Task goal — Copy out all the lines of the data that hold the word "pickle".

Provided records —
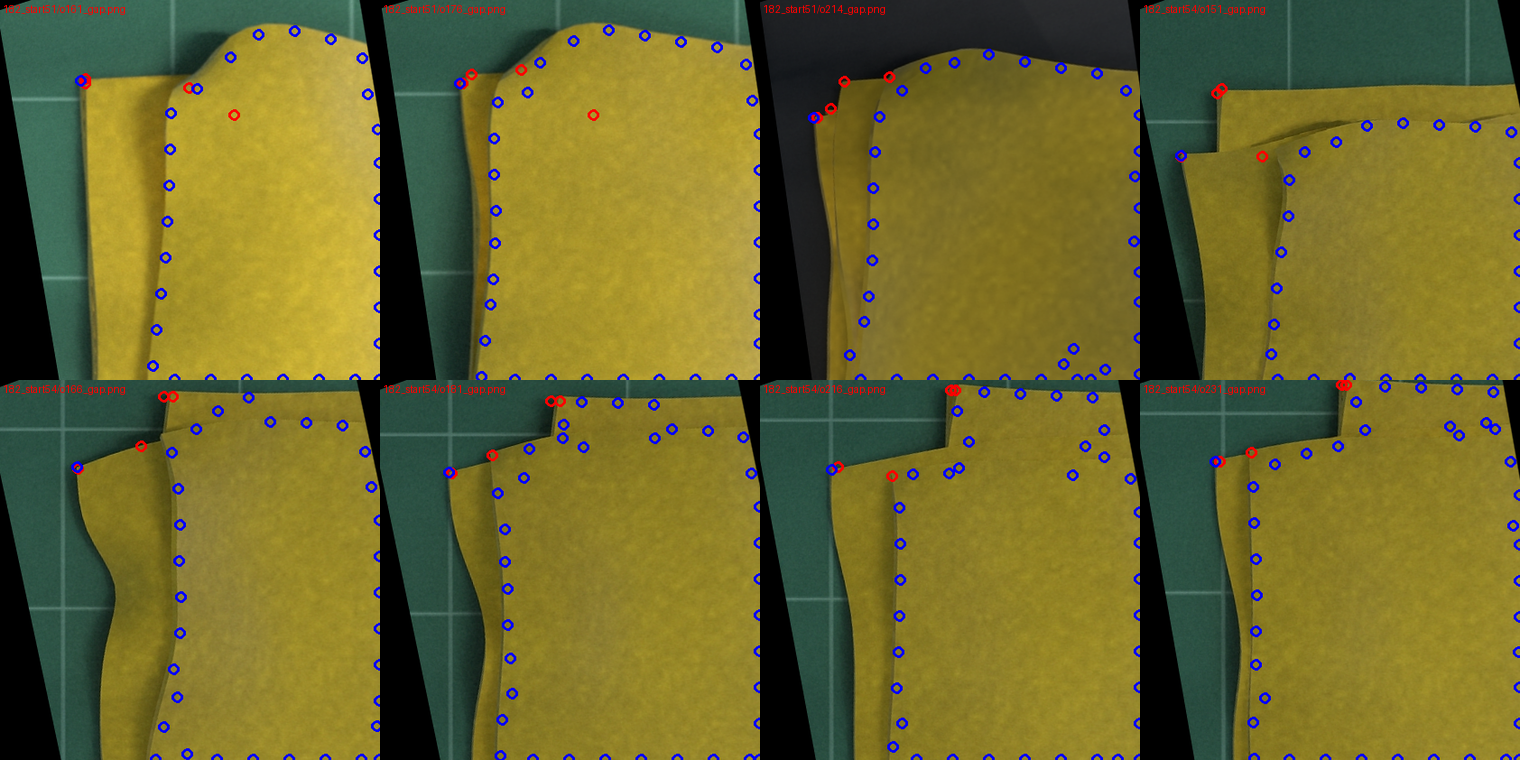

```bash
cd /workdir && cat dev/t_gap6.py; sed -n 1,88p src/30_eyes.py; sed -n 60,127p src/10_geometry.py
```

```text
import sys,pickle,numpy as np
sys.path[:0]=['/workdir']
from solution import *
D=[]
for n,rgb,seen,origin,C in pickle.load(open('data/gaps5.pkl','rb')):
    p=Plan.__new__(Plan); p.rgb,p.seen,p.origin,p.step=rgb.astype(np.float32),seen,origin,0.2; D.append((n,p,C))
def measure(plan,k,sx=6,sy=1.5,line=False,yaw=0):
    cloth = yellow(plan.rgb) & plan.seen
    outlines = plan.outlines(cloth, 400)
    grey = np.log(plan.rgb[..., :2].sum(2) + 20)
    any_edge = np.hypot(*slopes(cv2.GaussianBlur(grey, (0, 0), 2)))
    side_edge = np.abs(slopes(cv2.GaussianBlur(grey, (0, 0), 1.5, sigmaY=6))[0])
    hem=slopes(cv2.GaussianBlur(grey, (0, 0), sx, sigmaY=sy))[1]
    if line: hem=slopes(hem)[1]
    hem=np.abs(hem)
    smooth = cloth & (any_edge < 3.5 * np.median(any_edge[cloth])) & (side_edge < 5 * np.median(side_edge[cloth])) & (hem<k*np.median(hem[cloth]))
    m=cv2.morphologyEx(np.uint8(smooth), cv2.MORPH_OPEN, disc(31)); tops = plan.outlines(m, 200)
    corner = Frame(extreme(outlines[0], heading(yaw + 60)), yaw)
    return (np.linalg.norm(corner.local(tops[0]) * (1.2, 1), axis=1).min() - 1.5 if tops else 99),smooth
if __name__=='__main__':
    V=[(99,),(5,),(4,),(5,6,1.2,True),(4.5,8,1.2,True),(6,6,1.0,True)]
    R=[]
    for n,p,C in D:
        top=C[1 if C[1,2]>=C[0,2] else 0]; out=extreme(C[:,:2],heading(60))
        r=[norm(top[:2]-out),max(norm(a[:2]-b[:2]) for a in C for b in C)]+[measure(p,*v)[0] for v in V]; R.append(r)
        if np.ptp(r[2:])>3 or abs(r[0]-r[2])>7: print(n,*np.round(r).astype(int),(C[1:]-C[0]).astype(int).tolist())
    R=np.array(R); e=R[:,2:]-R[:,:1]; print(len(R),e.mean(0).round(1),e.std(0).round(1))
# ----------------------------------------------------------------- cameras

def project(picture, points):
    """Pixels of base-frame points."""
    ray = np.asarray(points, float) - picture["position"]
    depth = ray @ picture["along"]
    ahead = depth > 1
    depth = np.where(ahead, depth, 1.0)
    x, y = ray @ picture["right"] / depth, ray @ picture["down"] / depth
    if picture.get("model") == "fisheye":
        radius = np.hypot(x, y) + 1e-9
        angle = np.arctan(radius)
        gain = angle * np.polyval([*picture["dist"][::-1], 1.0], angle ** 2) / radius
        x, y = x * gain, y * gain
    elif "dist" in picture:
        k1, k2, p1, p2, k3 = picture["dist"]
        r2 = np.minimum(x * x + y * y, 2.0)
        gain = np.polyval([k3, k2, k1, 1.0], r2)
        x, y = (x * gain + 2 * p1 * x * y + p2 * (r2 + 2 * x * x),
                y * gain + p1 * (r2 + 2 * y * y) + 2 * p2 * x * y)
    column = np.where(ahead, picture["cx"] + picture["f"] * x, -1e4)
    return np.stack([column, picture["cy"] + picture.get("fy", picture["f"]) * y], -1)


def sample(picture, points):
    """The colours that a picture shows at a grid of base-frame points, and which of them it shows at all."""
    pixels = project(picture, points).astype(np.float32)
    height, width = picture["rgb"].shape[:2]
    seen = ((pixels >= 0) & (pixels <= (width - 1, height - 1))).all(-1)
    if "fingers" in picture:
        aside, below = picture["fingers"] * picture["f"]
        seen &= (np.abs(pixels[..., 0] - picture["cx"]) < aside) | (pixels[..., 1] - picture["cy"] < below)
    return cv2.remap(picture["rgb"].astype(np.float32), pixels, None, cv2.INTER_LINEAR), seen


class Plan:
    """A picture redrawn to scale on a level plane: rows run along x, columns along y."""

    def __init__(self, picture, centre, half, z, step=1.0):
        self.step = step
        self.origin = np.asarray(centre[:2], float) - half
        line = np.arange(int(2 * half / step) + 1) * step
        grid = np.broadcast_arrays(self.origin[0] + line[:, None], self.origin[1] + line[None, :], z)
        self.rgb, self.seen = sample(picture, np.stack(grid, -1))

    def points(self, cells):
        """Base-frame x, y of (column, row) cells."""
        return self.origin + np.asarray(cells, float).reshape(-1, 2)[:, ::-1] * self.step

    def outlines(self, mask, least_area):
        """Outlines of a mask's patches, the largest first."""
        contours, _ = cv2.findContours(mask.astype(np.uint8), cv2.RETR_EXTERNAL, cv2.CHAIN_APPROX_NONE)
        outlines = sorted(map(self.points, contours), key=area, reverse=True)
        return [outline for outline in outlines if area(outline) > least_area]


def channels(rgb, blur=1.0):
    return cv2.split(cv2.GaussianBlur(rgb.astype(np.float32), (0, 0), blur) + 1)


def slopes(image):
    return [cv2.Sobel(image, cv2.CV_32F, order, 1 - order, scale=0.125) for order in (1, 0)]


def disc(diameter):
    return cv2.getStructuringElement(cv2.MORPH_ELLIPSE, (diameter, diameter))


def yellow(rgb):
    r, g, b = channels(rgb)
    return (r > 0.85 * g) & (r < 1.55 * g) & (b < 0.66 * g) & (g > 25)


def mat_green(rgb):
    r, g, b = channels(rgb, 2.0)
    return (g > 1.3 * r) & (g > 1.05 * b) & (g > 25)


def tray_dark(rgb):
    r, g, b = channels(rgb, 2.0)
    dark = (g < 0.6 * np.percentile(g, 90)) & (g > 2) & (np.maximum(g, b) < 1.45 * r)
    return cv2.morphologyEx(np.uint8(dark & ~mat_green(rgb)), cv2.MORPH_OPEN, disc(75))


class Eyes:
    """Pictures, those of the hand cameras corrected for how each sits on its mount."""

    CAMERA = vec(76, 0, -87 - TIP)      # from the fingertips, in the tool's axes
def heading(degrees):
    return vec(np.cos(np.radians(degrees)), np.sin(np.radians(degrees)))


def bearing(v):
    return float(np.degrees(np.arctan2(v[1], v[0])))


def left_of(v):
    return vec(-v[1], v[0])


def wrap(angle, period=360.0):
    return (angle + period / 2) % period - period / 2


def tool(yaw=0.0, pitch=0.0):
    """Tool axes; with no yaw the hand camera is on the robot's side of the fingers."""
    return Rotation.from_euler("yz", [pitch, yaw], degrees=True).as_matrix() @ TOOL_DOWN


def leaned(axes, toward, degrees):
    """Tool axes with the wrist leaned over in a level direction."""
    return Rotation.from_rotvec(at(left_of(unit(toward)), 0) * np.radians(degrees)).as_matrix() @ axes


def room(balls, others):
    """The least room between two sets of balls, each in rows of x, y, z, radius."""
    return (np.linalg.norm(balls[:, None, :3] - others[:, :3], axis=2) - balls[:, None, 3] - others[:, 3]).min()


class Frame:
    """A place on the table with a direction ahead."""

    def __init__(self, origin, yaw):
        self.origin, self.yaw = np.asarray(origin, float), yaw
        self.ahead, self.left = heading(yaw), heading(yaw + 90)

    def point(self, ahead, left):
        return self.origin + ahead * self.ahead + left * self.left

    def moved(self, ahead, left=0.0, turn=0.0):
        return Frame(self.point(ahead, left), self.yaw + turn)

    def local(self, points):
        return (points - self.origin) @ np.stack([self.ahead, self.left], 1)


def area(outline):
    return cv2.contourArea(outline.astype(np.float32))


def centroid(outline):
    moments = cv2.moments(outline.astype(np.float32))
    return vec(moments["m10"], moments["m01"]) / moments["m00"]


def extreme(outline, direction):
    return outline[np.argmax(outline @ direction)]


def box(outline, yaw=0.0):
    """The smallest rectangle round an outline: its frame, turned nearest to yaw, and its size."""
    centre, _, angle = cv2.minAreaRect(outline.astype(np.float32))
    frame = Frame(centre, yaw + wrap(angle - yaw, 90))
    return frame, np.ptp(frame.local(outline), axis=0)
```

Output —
import sys,pickle,numpy as np
for n,rgb,seen,origin,C in pickle.load(open('data/gaps5.pkl','rb')):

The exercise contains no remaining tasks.